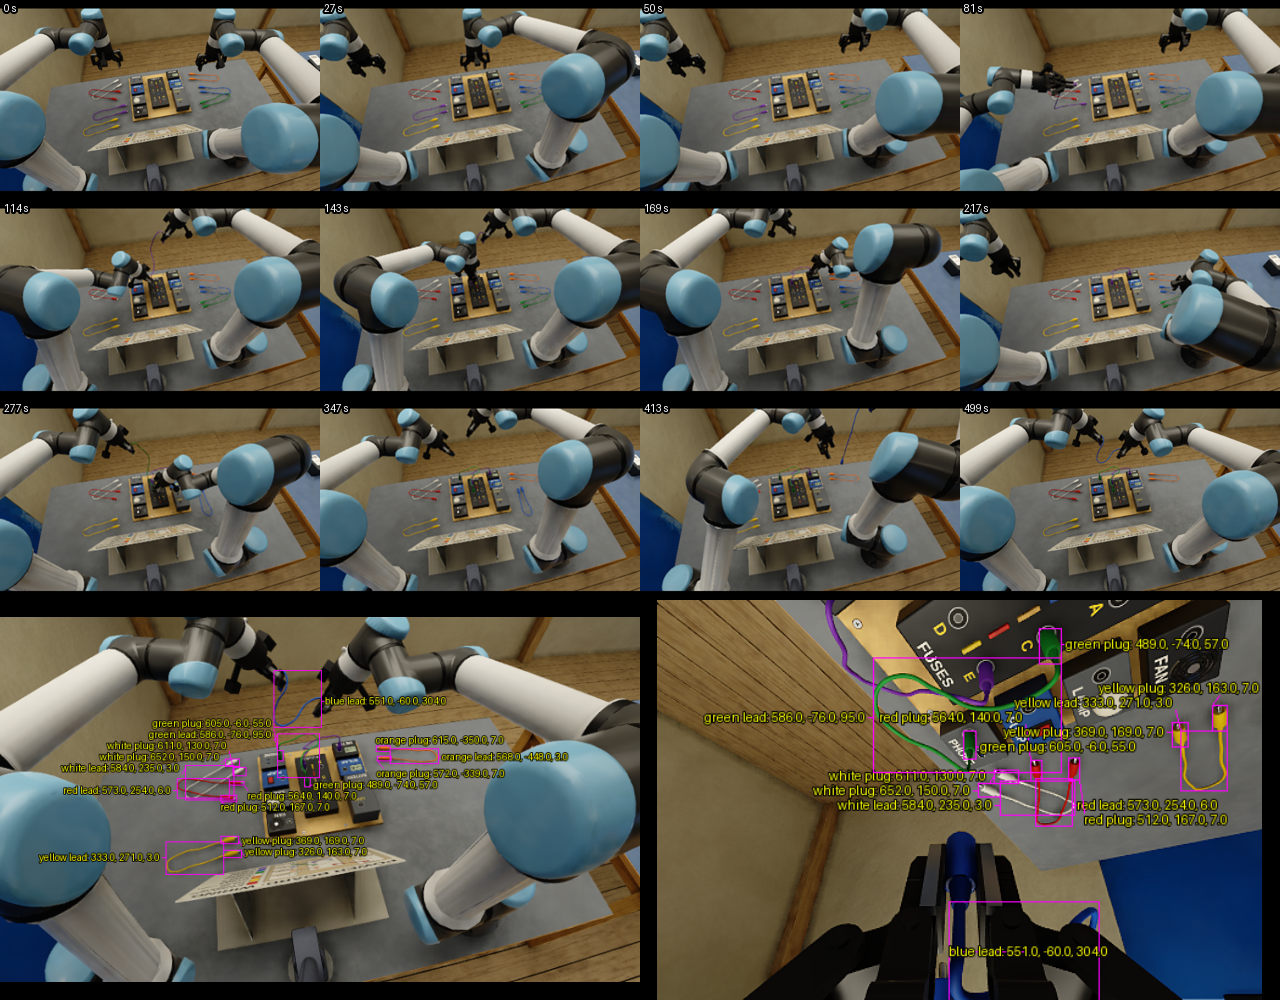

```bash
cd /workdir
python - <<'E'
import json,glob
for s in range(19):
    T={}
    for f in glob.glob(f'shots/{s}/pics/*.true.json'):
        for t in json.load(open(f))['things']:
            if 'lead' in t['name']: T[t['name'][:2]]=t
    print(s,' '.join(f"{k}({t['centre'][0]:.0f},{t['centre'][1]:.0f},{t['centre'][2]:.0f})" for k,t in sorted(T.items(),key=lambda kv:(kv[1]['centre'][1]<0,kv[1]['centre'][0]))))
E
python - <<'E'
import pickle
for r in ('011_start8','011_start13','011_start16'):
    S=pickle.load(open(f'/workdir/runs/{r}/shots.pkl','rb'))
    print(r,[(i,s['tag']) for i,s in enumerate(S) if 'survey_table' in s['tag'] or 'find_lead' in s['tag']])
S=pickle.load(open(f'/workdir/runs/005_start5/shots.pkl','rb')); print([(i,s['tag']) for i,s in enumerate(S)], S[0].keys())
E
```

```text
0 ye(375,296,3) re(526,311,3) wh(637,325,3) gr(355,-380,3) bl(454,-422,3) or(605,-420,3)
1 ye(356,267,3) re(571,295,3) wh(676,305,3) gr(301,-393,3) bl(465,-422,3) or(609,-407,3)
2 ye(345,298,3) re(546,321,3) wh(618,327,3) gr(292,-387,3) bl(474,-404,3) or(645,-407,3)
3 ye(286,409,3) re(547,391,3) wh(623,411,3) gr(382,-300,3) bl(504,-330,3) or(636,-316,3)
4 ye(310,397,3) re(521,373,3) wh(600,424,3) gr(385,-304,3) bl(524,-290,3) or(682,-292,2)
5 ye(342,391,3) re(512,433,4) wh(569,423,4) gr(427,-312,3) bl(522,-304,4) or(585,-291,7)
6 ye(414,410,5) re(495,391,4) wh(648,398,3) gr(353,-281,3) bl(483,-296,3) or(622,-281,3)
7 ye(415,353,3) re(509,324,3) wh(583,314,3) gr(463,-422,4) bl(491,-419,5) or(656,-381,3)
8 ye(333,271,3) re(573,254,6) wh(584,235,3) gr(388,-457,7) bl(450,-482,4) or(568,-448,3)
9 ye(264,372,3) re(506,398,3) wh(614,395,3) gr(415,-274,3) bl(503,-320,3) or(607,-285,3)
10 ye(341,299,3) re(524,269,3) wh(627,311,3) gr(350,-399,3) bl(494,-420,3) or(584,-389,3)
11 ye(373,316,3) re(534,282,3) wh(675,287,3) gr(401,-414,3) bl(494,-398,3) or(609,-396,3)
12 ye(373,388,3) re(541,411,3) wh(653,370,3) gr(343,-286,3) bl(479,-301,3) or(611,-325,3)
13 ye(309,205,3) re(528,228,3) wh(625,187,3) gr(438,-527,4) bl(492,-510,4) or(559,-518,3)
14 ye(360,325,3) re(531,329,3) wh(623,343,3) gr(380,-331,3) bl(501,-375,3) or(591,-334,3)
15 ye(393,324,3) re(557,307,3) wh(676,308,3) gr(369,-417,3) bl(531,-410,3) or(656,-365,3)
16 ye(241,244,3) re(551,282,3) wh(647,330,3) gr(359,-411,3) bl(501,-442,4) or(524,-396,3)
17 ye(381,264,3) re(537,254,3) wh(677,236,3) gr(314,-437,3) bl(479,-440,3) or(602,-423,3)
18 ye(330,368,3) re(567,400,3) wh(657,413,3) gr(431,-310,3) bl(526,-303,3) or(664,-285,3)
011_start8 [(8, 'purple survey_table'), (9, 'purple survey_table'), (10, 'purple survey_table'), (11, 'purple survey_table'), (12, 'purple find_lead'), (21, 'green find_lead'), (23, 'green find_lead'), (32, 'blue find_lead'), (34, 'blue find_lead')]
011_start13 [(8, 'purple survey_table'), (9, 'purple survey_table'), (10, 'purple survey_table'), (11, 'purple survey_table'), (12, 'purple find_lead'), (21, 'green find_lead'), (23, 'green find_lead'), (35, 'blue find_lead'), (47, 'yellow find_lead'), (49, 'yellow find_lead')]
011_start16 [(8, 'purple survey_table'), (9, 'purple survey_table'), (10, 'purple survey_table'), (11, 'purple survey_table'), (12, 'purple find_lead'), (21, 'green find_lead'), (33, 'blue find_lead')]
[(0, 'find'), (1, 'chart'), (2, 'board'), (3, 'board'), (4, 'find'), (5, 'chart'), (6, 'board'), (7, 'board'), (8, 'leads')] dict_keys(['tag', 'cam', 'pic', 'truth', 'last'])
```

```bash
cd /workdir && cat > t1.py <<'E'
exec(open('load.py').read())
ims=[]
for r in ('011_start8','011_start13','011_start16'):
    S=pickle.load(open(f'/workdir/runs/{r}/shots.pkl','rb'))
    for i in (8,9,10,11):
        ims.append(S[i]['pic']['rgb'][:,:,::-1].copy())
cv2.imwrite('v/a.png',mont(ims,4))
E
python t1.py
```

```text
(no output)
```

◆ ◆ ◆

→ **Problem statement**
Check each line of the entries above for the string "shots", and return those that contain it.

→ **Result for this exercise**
    for f in glob.glob(f'shots/{s}/pics/*.true.json'):
    S=pickle.load(open(f'/workdir/runs/{r}/shots.pkl','rb'))
S=pickle.load(open(f'/workdir/runs/005_start5/shots.pkl','rb')); print([(i,s['tag']) for i,s in enumerate(S)], S[0].keys())
    S=pickle.load(open(f'/workdir/runs/{r}/shots.pkl','rb'))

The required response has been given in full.